To address the under-specification of field level process, Hoffman and Ventresca (2002) further develop the concept of an issue-based organisational field. They explain that a field is an ‘empirical trace’ that can include ‘constituents such as government actors, critical exchange partners, intermediaries in the value chain, professional and trade associations, policy entrepreneurs, regulatory bodies, and organised public opinion evident in consumer or other organised interests’. All of these constituents ‘interact and contend in the definition of the broader field logic’. To understand company heterogeneity within an institutional context, organisational level analysis ‘complements and extends field level analysis. The value of such dual specification is clear’—it directly redresses the over-socialised view that depicts recipients of field level influence as a homogenous collection of organisational actors, each behaving according to a social script designed by the social environment (pp. 5–10). Hoffman and Ventresca (2002) argue that the interaction between a firm and field is neither unidirectional nor separate from interpretation and enactment processes. Field influences are not uniformly understood by participants within the field; organisational level dynamics can filter and alter institutional demand (pp. 11–12).

73

Organisational level dynamics point to the moderating role (Delmas & Toffel, 2011) of individual organisational populations (see Chapter 2 for the definition of ‘organisational population’) formed by company characteristics interacting with the field level influences. Many individual populations (or classes of constituencies) exist within an organisational field. Hence, one way of identifying differing positions on the three aspects of institutional elements—regulative, normative and cognitive—is by company characteristics. Field level competition influences institutional beliefs and perceptions, but these are situated within individual organisations or populations of organisations (Scott 1998; Hoffman, 1999). Therefore, ‘the form of organisational response is as much a reflection of the institutional pressures that emerge from outside the organisation as it is the form of organisational structure and culture that exist inside the organisation’ (Hoffman, 2001, p. 137).
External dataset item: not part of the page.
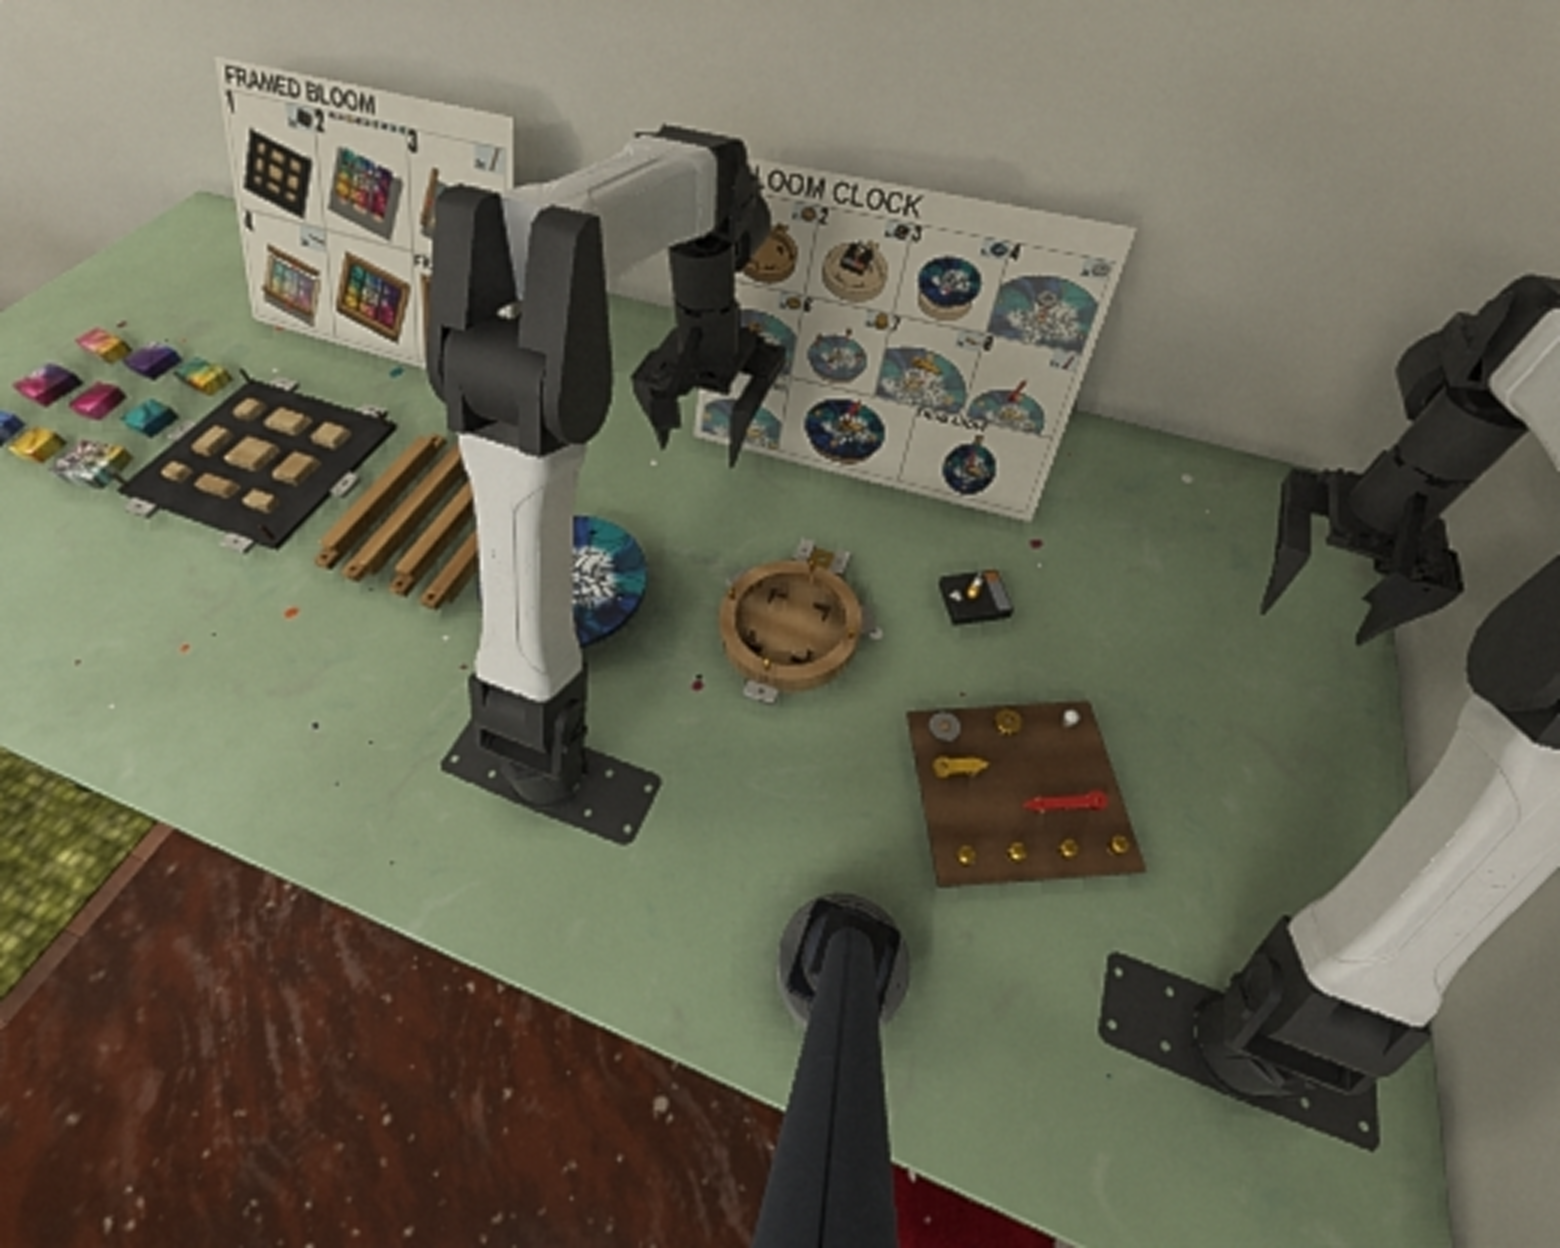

Jamali and Neville (2011) extend institutional theory to analyse convergence versus divergence of CSR in a developing country (Lebanon). Their findings highlight the usefulness of multi-level institutional analyses. Levy and Rothenberg (2002) adopt Hoffman’s (1999) view on the issue-based organisational field. They develop three explanations for variations in corporate responses to climate change: first, institutional discourses and practices do not pass across organisational boundaries undisturbed. Each company interprets the institutional environment through a unique lens, a product of its history, organisational culture and market positioning. Second, organisations often operate within ‘multiple, overlapping institutional fields’. They belong to various industry associations or national cultural and regulatory contexts, which create divergent pressures on organisations. Organisations are situated in complex, fragmented fields with ‘imprecise boundaries, providing repertoires of practices and discourses within which they can exercise some agency and choice’. Third, even a single organisational field can sustain multiple competing discursive forms (pp. 176–177).

The above arguments support the bottom-up influence of individual organisations on institutions at organisational field level.